Ses clients, des hommes d'affaires cravatés aux lunettes de soleil cerclées de métal doré, souvent engoncés dans des costumes gris clair ou beiges, débarquaient chez lui au beau milieu de l'après-midi comme des drogués en manque. Les oiseaux chantaient, les acquéreurs se souvenaient des courses en sandales dans les aiguilles de pin, des brassées de cyclamens et des lactaires roses, ils se déboutonnaient, buvaient de la citronnade et, le chant déterminant la valeur d'un oiseau sur un autre, les prix s'échelonnaient.

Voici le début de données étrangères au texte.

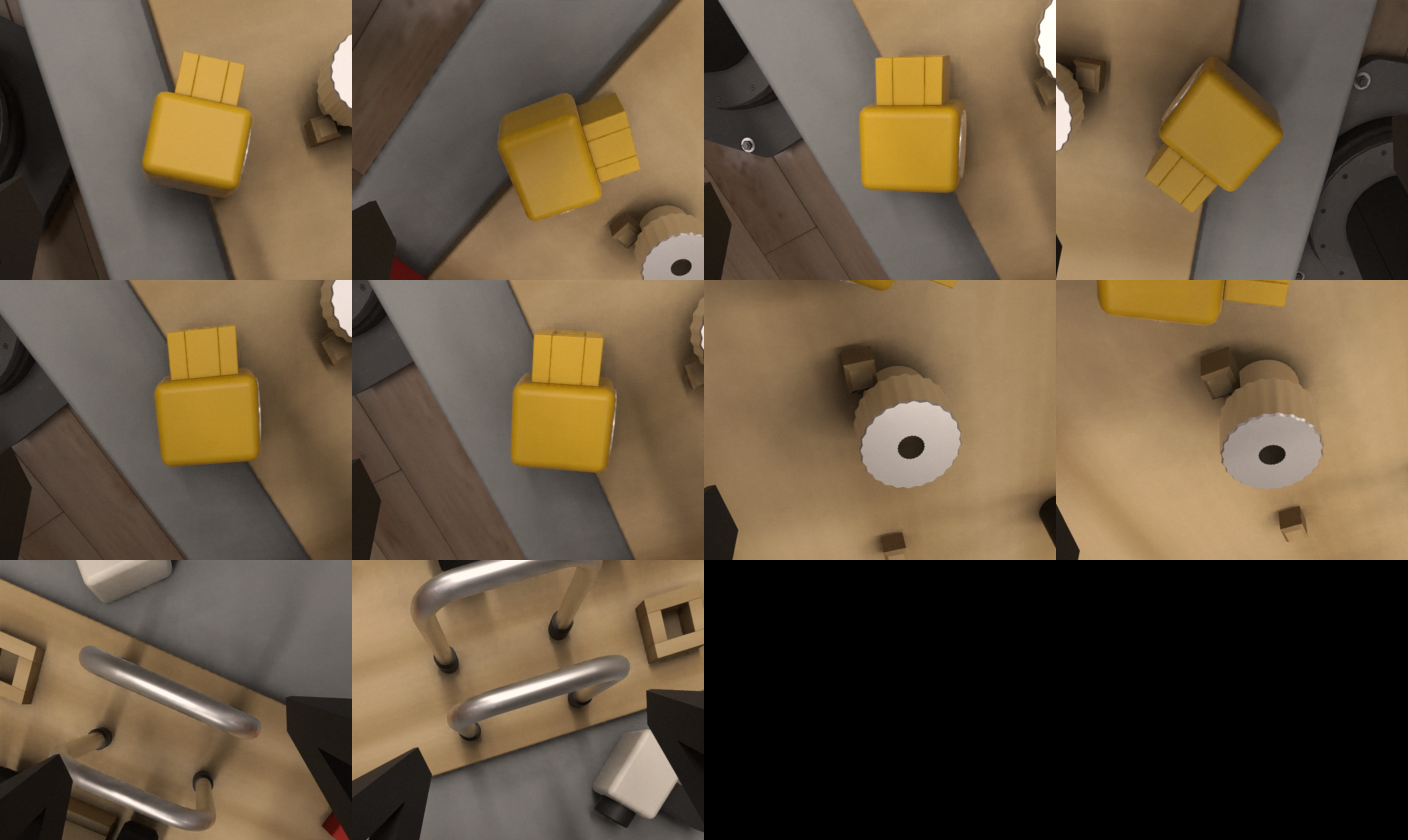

Hocine vivait bien. un jour, le jeune héritier d'une firme pétrolière échangea sa voiture, une 205 GTI, contre le dernier chardonneret de Baïnem qu'il ait jamais tenu entre ses mains, coup d'éclat qui fonda la légende de l'éleveur par ailleurs stoïque : l'oiseau valait bien ça, plus fabuleux que le djinn des contes ou l'esprit de la lampe merveilleuse, ce n'était pas seulement un oiseau, mais une forêt menacée, et la mer qui la borde, et tout ce qui les peuples, la partie pour le tout, la Création soi-même, c'était l'enfance.

Après le concert, commencèrent les palabres. Lequel aimes-tu ? Hocine interrogea Thomas - il lui parlait tour près du visage. Ousmane regardait son ami, amusé, se délectait de la situation. Lequel aimes-tu, dis-le, n'aie crainte, moi je les aime tous ! Thomas pointa une cage - à l'intérieur la bestiole cessa de se balancer. Hocine jeta un coup d’œil à Ousmane et hocha la tête. Ils échangèrent quelques mots en arabe. Ousmane se mit à rire. Thomas se crut joué, il recula d'un pas, en arrière des cages. Le silence se dilata dans la pièce, la main de Thomas glissa dans sa poche, ses doigts fouillèrent le mouchoir. Il piétinait ostensiblement, n'osant dire on y va. Hocine lui annonça le prix de l'oiseau qu'il avait désigné. Ousmane précisa doucement, c'est oiseau de Collo, frênes, ormes, eucalyptus, il est jeune, tu vas pouvoir l'élever, lui apprendre, c'est un oiseau de mon village. Thomas, émerveillé soudain, caressa le dos de la bestiole à travers les barreaux de la cage, réfléchit longuement, puis déroula le rouleau de billets - j'espère que tu as eu ta commission, dit-il à Ousmane en redescendant les escaliers.